- Born: Joseph Messier January 28, 1840 Montreal, Canada
- Died: February 11, 1881 (aged 41) Fort Collins, Colorado, US
- Occupations: Explorer, businessman, sheriff, Postmaster
- Known for: Father of Fort Collins, Colorado
- Spouse: Luella M. Blake
- Children: Minnie Luella Mason, Albert J. Mason, Lizzie C. Mason

= Joseph Mason (settler) =

Homesteader in Larimer County, Colorado in the 1860s

Joseph Mason (January 28, 1840 - February 1881) was an explorer, business man, law man, and early settler of the Colorado Territory. He is best known as the "Father of Fort Collins, Colorado".

Mason was an early white homesteader in Larimer County, Colorado in the 1860s. Mason settled a large tract of land along the Cache la Poudre River in present-day north Fort Collins, and he played in an instrumental role in persuading the United States Army to found Camp Collins along the river adjacent to his property in 1864. After Colorado became a territory in 1861, Mason was appointed to the first board of county commissioners. He became prominent in politics and business in Fort Collins after the founding of the town in 1867, and served in several official posts, including becoming Sheriff of Larimer County in 1871.

==Early life and settling in the West==

Joseph Mason was born Joseph Messier on a farm near Montreal, Canada, January 28, 1840. He was the youngest child in a family of 10 He attended school in both Montreal and Sherbrooke before immigrating to the United States at the age of 15. After moving to the New England region of the United States, he Americanized his name to Mason.

After spending a year in Mississippi, in early 1859, Mason travelled to St. Louis, Missouri and joined the Raynolds Expedition which was traveling west to explore the headwaters of the Yellowstone River, but Mason left the expedition, before it was complete, in the winter of 1859-1860 while they were wintering over in Deer Creek Station in central Wyoming. From there, Mason traveled south to Laporte, Colorado, arriving on February 10, 1860, where he found a settlement of mountaineers, trappers, and Native Americans. Mason briefly left Laporte to spend time in the mining camps, but returned to the area to settle 4 miles downstream from the town in 1862.
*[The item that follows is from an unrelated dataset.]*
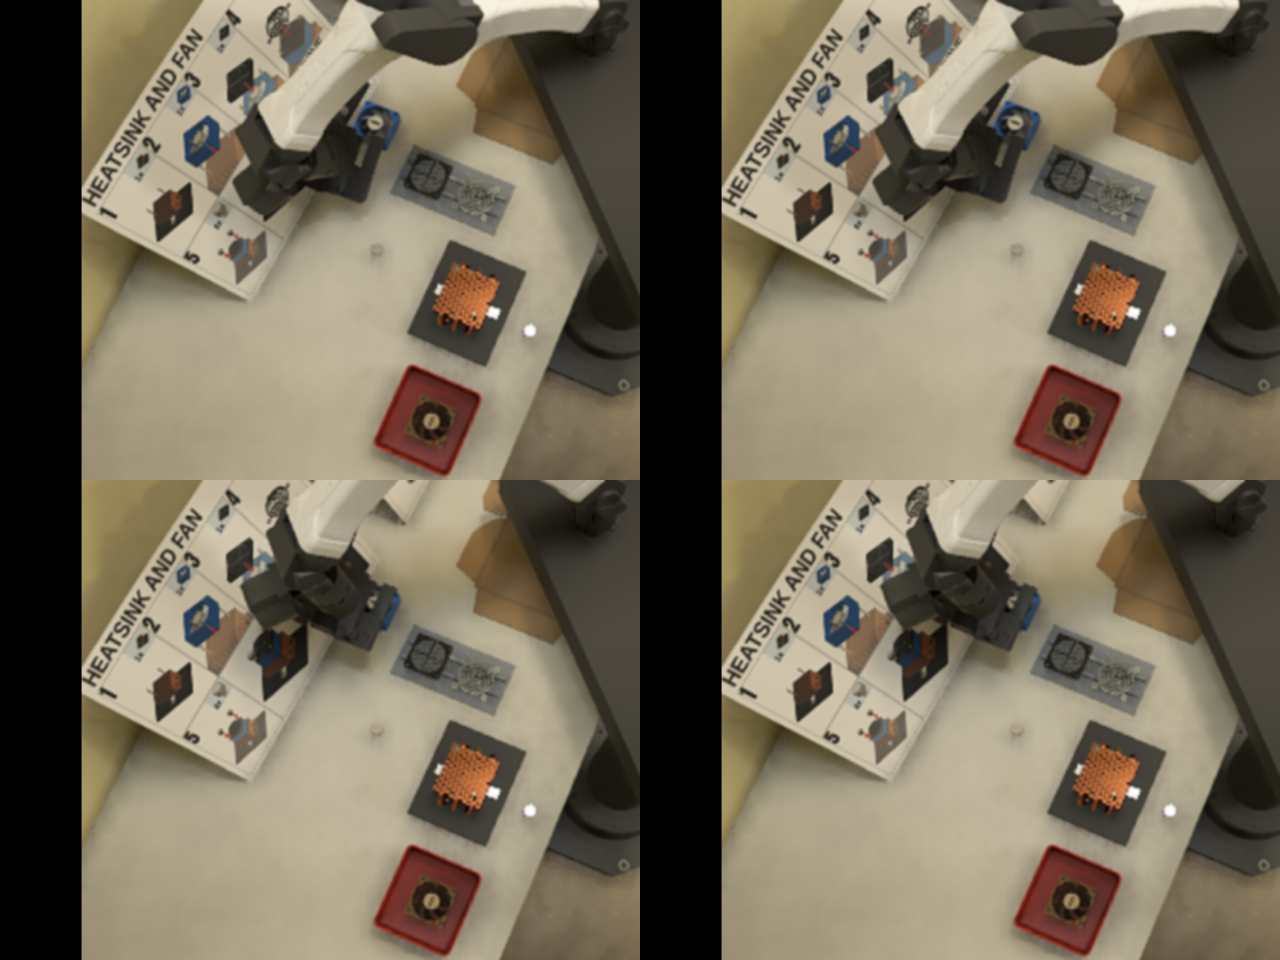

Upon returning to the Cache la Poudre valley, Mason purchased a 160 acre tract of land from a Native American woman who was the recent widow of a man named Gangros. The land was located on the south side of the river a little over a mile northwest of present-day Fort Collins. In 1862, the governor of the Colorado Territory, John Evans, appointed Mason to the first board of county commissioners.

==Contributions to Fort Collins==

In June 1864, a flood destroyed the nearby Army camp called Camp Collins. When Lt. James Hannah and his men were looking for safer ground on which to relocate the camp, they encountered Mason, who suggested they relocate on land near his property. He suggested that this ground would be high enough to be safe from flooding and would allow a good vantage point for spotting impending attacks from hostile Native American groups in the area.

Once the camp was moved to its new location, Mason and Major Asaph Allen built the first store, called Old Grout, in 1865. It was a two-story concrete sutler's store built on the south edge of the camp, and Mason was appointed as the sutler, or store keeper for the camp. Mason and his partner, Mr. Sherwood, also supplied horses to the army camp. When the post office was located in the sutler's store, Mason was also appointed as the first postmaster to the camp. In 1877, President Hayes reappointed Mason as
postmaster but Mason resigned the office in 1879.

In 1868, Mason was instrumental in getting the county seat of Larimer County to Fort Collins from Laporte. Once the county seat was moved to Fort Collins, the courthouse was located on the second floor of the Old Grout sutler's store building.

In 1871, Mason was elected Sheriff of Larimer County. He was reelected to the position in 1873. During his time as sheriff, Mason arrested noted criminal Happy Jack, but he subsequently escaped custody. He also arrested notorious outlaw known as "Dirty Desmond."

In 1872, Mason purchased the Lindell flour mill from Elizabeth Auntie Stone and Henry C. Peterson.

Joseph Mason donated 50 acres of land to help build Colorado State University.

Mason Street in Fort Collins is named for Joseph Mason.

==Personal life==

In 1861 in Denver, Mason took part in a duel with a Frenchman over a Native American woman. The Frenchman fainted before either party could draw their weapon, so no shots were fired. It is not known what became of the woman, but she did not end up with Mason. The woman's name was Mary Polzell

Mason married Luella M. Blake, the daughter of George G. Blake on July 3, 1870. The couple had two children who survived to adulthood, Minnie Luella Mason and Albert J. Mason, and one child, Lizzie C. Mason, that died in early infancy.

==Death==

On February 9, 1881, Mason was kicked in the head by one of his horses. Local doctors removed 62 pieces of skull fragment from the wound, but could not save him. On February 11, 1881, Mason died of his wounds. He is buried in Grand View Cemetery in Fort Collins.